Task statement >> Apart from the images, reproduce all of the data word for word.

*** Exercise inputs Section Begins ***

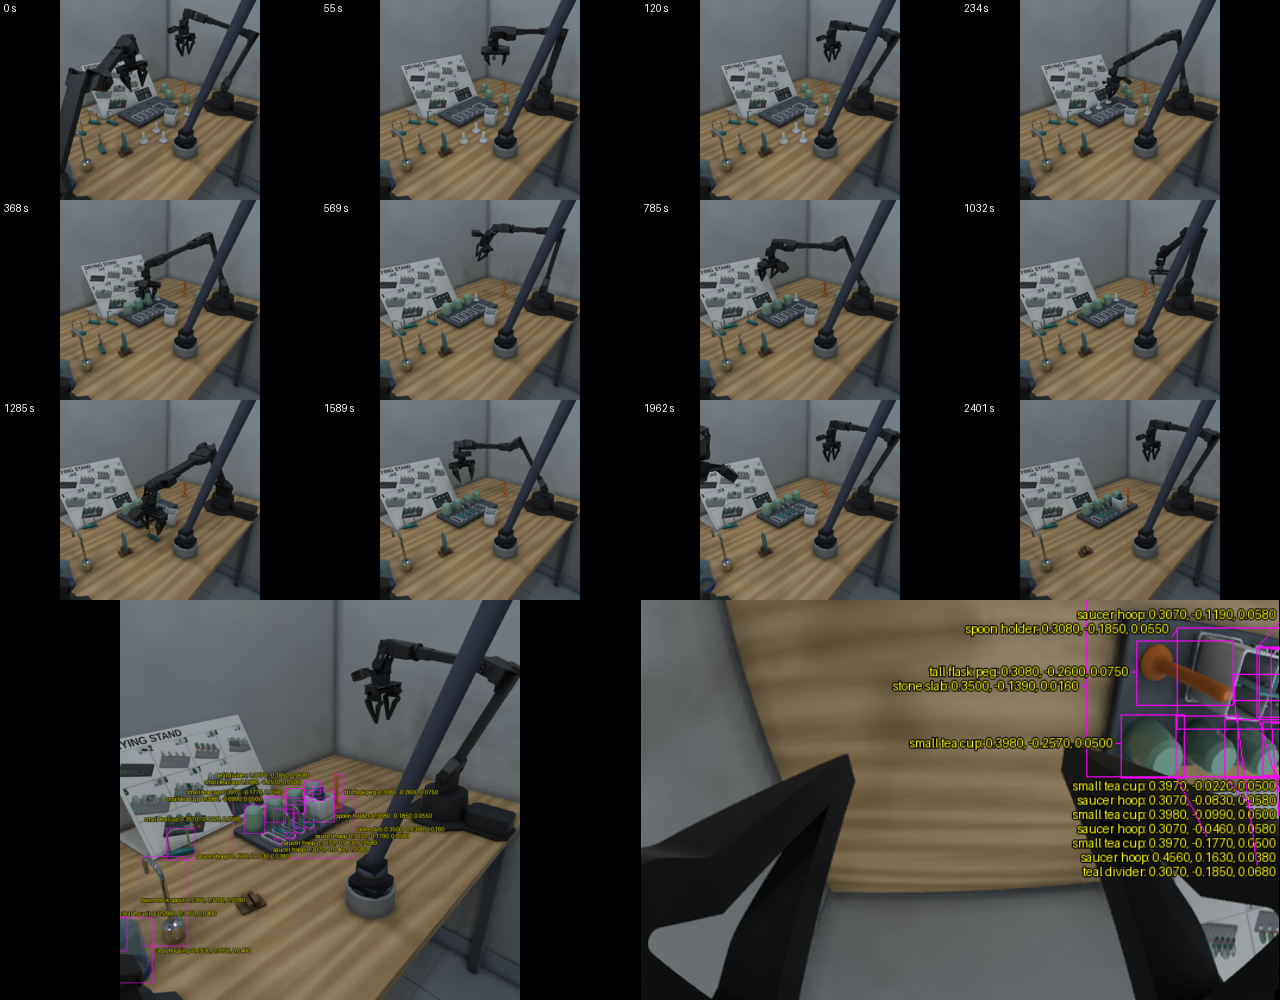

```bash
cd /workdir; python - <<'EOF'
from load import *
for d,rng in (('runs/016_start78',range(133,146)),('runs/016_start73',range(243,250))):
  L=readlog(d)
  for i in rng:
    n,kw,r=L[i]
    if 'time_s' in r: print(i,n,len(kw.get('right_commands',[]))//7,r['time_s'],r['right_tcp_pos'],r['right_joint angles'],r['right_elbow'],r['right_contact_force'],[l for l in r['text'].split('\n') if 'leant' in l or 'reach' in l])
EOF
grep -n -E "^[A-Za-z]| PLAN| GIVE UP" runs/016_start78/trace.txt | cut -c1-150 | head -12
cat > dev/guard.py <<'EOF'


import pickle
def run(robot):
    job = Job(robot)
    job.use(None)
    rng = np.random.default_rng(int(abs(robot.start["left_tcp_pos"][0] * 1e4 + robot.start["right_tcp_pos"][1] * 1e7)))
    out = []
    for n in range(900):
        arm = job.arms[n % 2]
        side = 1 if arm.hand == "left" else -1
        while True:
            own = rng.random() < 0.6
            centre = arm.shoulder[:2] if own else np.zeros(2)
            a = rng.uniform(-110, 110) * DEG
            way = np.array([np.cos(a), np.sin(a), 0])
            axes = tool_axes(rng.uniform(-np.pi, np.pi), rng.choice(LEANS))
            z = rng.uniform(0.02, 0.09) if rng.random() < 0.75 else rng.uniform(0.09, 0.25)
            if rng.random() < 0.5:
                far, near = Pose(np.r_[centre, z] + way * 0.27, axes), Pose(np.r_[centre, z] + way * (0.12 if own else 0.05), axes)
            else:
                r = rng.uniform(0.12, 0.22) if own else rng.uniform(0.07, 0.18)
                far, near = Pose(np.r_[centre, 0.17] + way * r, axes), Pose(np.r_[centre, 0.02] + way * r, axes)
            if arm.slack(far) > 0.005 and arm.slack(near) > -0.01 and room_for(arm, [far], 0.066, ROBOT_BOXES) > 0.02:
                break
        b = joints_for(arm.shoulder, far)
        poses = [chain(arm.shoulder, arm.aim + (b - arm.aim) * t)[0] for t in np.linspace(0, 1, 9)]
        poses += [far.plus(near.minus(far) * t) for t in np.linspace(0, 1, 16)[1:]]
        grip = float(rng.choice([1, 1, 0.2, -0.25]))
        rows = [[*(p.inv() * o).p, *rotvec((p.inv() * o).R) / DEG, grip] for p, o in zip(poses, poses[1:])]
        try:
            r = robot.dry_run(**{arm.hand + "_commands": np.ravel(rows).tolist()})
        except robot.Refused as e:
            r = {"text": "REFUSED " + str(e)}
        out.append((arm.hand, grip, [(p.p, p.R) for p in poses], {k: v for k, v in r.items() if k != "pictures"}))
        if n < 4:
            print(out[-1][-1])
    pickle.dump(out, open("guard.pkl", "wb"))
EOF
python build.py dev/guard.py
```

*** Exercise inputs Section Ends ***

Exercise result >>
```bash
cd /workdir; python - <<'EOF'
from load import *
for d,rng in (('runs/016_start78',range(133,146)),('runs/016_start73',range(243,250))):
  L=readlog(d)
  for i in rng:
    n,kw,r=L[i]
    if 'time_s' in r: print(i,n,len(kw.get('right_commands',[]))//7,r['time_s'],r['right_tcp_pos'],r['right_joint angles'],r['right_elbow'],r['right_contact_force'],[l for l in r['text'].split('\n') if 'leant' in l or 'reach' in l])
EOF
grep -n -E "^[A-Za-z]| PLAN| GIVE UP" runs/016_start78/trace.txt | cut -c1-150 | head -12
cat > dev/guard.py <<'EOF'


import pickle
def run(robot):
    job = Job(robot)
    job.use(None)
    rng = np.random.default_rng(int(abs(robot.start["left_tcp_pos"][0] * 1e4 + robot.start["right_tcp_pos"][1] * 1e7)))
    out = []
    for n in range(900):
        arm = job.arms[n % 2]
        side = 1 if arm.hand == "left" else -1
        while True:
            own = rng.random() < 0.6
            centre = arm.shoulder[:2] if own else np.zeros(2)
            a = rng.uniform(-110, 110) * DEG
            way = np.array([np.cos(a), np.sin(a), 0])
            axes = tool_axes(rng.uniform(-np.pi, np.pi), rng.choice(LEANS))
            z = rng.uniform(0.02, 0.09) if rng.random() < 0.75 else rng.uniform(0.09, 0.25)
            if rng.random() < 0.5:
                far, near = Pose(np.r_[centre, z] + way * 0.27, axes), Pose(np.r_[centre, z] + way * (0.12 if own else 0.05), axes)
            else:
                r = rng.uniform(0.12, 0.22) if own else rng.uniform(0.07, 0.18)
                far, near = Pose(np.r_[centre, 0.17] + way * r, axes), Pose(np.r_[centre, 0.02] + way * r, axes)
            if arm.slack(far) > 0.005 and arm.slack(near) > -0.01 and room_for(arm, [far], 0.066, ROBOT_BOXES) > 0.02:
                break
        b = joints_for(arm.shoulder, far)
        poses = [chain(arm.shoulder, arm.aim + (b - arm.aim) * t)[0] for t in np.linspace(0, 1, 9)]
        poses += [far.plus(near.minus(far) * t) for t in np.linspace(0, 1, 16)[1:]]
        grip = float(rng.choice([1, 1, 0.2, -0.25]))
        rows = [[*(p.inv() * o).p, *rotvec((p.inv() * o).R) / DEG, grip] for p, o in zip(poses, poses[1:])]
        try:
            r = robot.dry_run(**{arm.hand + "_commands": np.ravel(rows).tolist()})
        except robot.Refused as e:
            r = {"text": "REFUSED " + str(e)}
        out.append((arm.hand, grip, [(p.p, p.R) for p in poses], {k: v for k, v in r.items() if k != "pictures"}))
        if n < 4:
            print(out[-1][-1])
    pickle.dump(out, open("guard.pkl", "wb"))
EOF
python build.py dev/guard.py
```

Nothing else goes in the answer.